Un santo para cada día: 28 de agosto S. Agustín (El hijo de muchas lágrimas)
Corrían tiempos en que la civilización greco-romana estaba amenazada por pueblos invasores que venían de fuera de las fronteras de Roma. Paganos y cristianos estaban confundidos y perplejos, viendo como un imperio tan poderoso amenazaba ruinas. El mero hecho de pensar que la eterna Roma podría desaparecer tenía perturbado los espíritus, que se negaban a ver lo que estaba sucediendo. Agustín en cambio, desde Hipona contemplaba el espectáculo impertérrito, como si nada estuviera pasando, porque él lo veía con la perspectiva de quien llevaba muchos años madurando “La ciudad de Dios”, destinada a ser una obra de reflexión serena sobre la filosofía de la historia universal analizada bajo el prisma de la eternidad y lo que estaba sucediendo no era más que un episodio añadido.
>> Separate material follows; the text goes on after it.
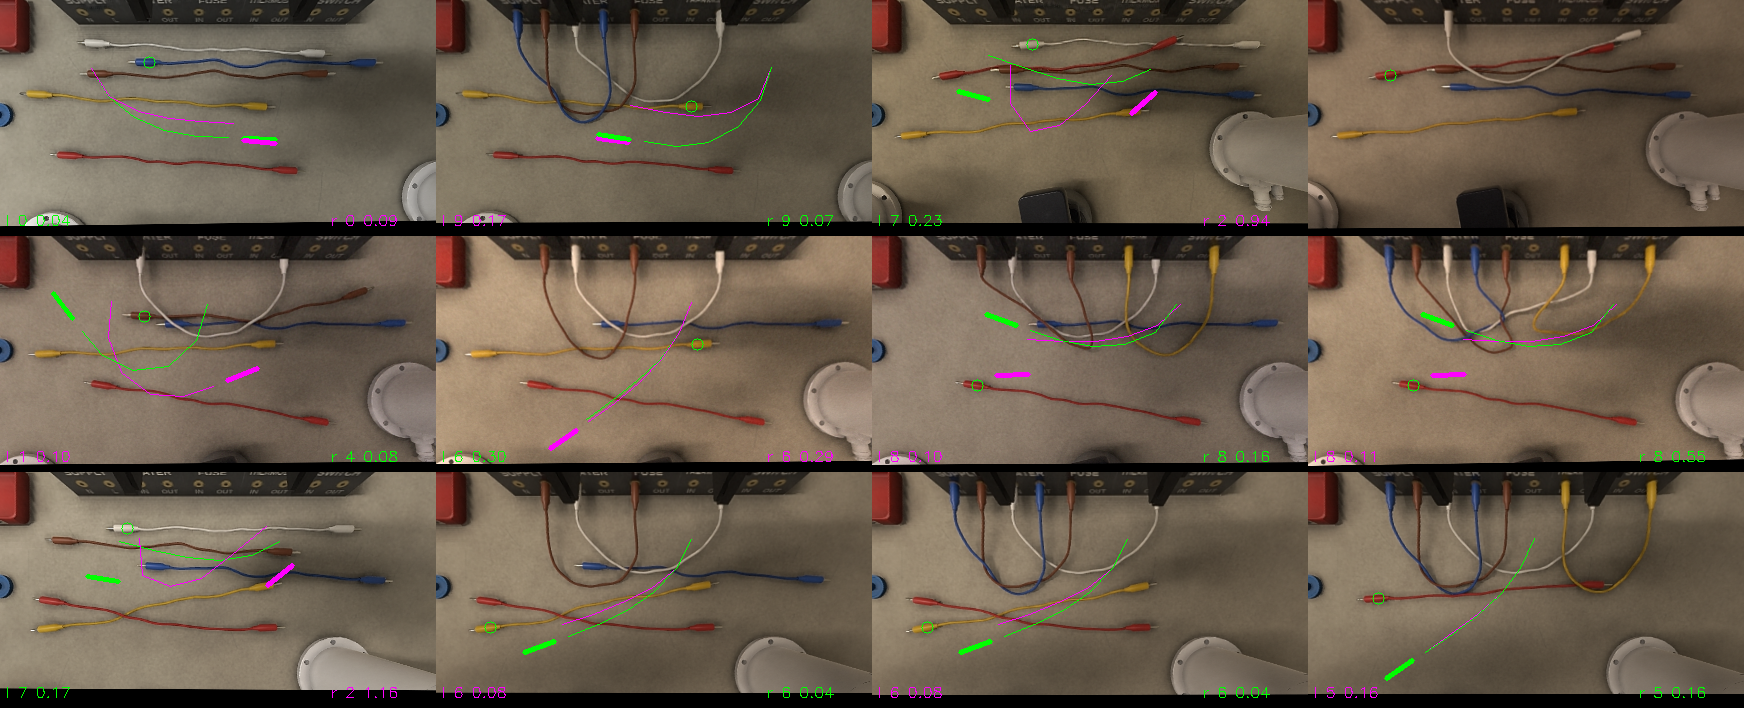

Nació Agustín en Numidia (Tagaste), una de las provincias del imperio romano, lo que hoy es la actual Argelia, un 13 de Noviembre del año 354, hijo de un padre pagano de muy buena posición social, converso y bautizado antes de morir y una madre llamada Móníca, mujer devota y virtuosa, que al quedarse viuda se entregó por entero a su hijo, que habría de causarle muchas lágrimas, pues a pesar de los esfuerzos que su madre hizo por encauzar su vida por el camino de la virtud y la piedad cristiana, permaneció mucho tiempo alejado y es que Agustín desde muy temprano mostró una fuerte personalidad que no se dejaba influenciar fácilmente.
Tal como él mismo nos cuenta en “Las Confesiones”, su primera etapa estuvo presidida por el disfrute y la diversión, comportándose como un muchacho licencioso y liviano. Viviendo, con una mujer extraconyugalmente con la que tiene un hijo; poco dado al estudio, pero aun así en poco tiempo aprendió todo lo que podían aprender en su pueblo natal, razón por la cual, su padre lo envió a la academia de Madaura, donde pronto salió a relucir su talento portentoso, tanto que a sus 16 años se le podía considerar como un maestro consagrado, pero su comportamiento moral no mejoraba y seguía viviendo en el fango de lo que él llamaba “el pantano de la carne”, pero aun así, en medio del engolfamiento, sigue leyendo con ansias insaciables de encontrar la verdad; la busca entre los maniqueos, pero aquí no la encuentra, la busca en las escuelas neoplatónicas y goza indeciblemente con la lectura de Platón y Plotino, pero su espíritu le pide aún más en un momento en que todavía sigue encadenado a los sentidos.
Desengañado de este mundo y en medio de una gran frustración, deja Cartago para ir a Roma en el año 383, donde enferma y una vez restablecido, marcha a Milán para hacerse cargo de una escuela de retórica, rivalizando con el obispo de esta capital, Ambrosio, al que pudo escuchar en alguna de sus homilías quedando impresionado. Entre ellos comienza a haber contactos y un día el obispo pone en manos de Agustín las Epístolas de Pablo y su corazón comienza a abrirse a la gracia. Un día no pudo resistir más y Agustín caía rendido, hecho un mar de lágrimas. “Nos hiciste, Señor, para ti y nuestro corazón estará inquieto hasta que descanse en ti”. Esto sucedió en un otoño del año 386.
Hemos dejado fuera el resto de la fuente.